He had become a Deputy Foreign Minister when he was moved to the United Nations, and in 1949 he became a First Deputy Foreign Minister in Moscow under Molotov's successor, Andrei Y. Vishinsky.

He often acted as Foreign Minister during Mr. Vishinsky's illnesses and vacations. This period came just after the Soviet blockade of Berlin in the winter of 1948-49, and during the formation of the military alliances of the North Atlantic Treaty Organization and the Warsaw Pact, and later the Korean War. In 1952 Mr. Gromyko was sent to London as Ambassador to the Court of St. James's, and he was there when Stalin died in March 1953.

Named by Khrushchev

In the jockeying for power that followed, Molotov again became Foreign Minister, and brought Mr. Gromyko back to Moscow as his First Deputy. As Khrushchev consolidated his power over the next few years, Molotov fell out of favor, and in February 1957, Mr. Gromyko became Foreign Minister.

As long as Khrushchev held power, Mr. Gromyko was treated like a lackey, but he bore the indignities loyally.

In his memoirs, Khrushchev described him as ''a good civil servant who always went by the book.'' He made light of Mr. Gromyko's professional thoroughness.

A Western diplomat who met Mr. Gromyko at disarmament talks in Geneva in 1959 remembered him with awe. ''He had the American, British and French Foreign Ministers - Christian A. Herter, Selwyn Lloyd and Couve de Murville - standing on their heads,'' the diplomat recalled. ''And Gromyko was speaking in English at that. It was a real performance.''

Few of the great East-West foreign policy issues of the next few years bore Mr. Gromyko's mark. Khrushchev was too colorful a personality. When the Soviet leader took off his shoe and banged it on his desk at the United Nations in 1960, Mr. Gromyko did not follow suit. The bottom left corner of his mouth turned down even further than usual, and he simply scowled.

The Cuban Missile Crisis
In American eyes, Mr. Gromyko's status sank even further during the Presidency of John F. Kennedy. In the Cuban missile crisis of October 1962, he appeared to American officials to be either ignorant of the facts or lying about them.

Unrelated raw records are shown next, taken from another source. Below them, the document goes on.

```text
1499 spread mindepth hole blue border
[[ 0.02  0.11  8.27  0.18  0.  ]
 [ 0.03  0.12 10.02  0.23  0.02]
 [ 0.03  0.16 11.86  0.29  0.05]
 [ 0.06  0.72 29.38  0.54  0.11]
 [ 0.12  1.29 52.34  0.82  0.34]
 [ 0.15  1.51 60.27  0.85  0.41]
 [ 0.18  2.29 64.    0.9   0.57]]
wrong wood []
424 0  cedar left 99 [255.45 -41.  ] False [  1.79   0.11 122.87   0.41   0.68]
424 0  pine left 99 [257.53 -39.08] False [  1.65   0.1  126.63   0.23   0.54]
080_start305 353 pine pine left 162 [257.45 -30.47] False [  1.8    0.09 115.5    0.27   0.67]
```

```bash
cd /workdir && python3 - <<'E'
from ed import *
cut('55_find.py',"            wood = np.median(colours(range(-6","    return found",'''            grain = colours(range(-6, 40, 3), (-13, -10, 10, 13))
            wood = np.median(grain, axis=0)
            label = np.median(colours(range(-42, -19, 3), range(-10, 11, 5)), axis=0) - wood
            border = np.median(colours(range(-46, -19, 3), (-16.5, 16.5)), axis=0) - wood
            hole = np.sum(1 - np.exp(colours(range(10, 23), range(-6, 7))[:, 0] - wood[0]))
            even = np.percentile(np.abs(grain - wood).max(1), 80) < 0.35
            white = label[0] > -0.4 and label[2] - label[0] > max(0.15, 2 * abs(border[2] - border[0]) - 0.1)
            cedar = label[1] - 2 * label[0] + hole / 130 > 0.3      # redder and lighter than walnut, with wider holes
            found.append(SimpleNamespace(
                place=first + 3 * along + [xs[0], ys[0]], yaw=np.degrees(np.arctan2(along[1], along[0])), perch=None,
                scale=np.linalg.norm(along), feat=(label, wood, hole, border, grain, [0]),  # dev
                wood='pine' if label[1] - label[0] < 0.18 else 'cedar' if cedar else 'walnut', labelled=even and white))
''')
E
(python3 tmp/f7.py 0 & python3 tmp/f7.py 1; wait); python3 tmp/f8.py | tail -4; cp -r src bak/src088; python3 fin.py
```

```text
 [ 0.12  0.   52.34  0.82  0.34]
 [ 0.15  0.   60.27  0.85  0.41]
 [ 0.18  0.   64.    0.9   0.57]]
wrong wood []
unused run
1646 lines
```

At the height of the confrontation, after the United States had gathered photographic evidence of Soviet construction of missile bases in Cuba, Mr. Gromyko met with President Kennedy, on Oct. 17, but acted as though he knew of no missile emplacements.

Robert F. Kennedy later recounted the scene in his memoir, ''Thirteen Days:''

''President Kennedy listened, astonished, but also with some admiration for the boldness of Gromyko's position. To avoid any misunderstanding, he read aloud his statement of Sept. 4, which pointed out the serious consequences that would arise if the Soviet Union placed missiles or offensive weapons within Cuba.

''Gromyko assured him this would never be done, that the United States should not be concerned. After touching briefly on some other matters, he said goodbye.''

Shortly after that, President Kennedy ordered a naval blockade to stop Soviet shipments of strategic missiles to Cuba, and the Russians backed down. Some think Mr. Gromyko never knew about the bases.

In his own memoirs, he insisted: ''Contrary to later assertions made in the West, at no time in our conversation did Kennedy raise the question of the presence of Soviet rockets in Cuba; consequently there was no need for me to say whether there were any there or not.''

The debacle of this ''Caribbean crisis,'' as the Russians call it, was one of the reasons for Khrushchev's ouster two years later. Only after Khrushchev's removal did Mr. Gromyko really begin to come into his own.

A 'New Gromyko'

The new collective leadership, with Brezhnev and Aleksei N. Kosygin soon emerging at the top, left Mr. Gromyko in his key position at the Foreign Ministry.

But the years after 1964 saw the emergence of the ''new Gromyko'' and of a foreign policy of a different order from the bluster, blunder and boast of the Khrushchev years. Diplomats noticed that the usually dour Foreign Minister smiled more often and even made a discreet joke. He seemed to become more his own man.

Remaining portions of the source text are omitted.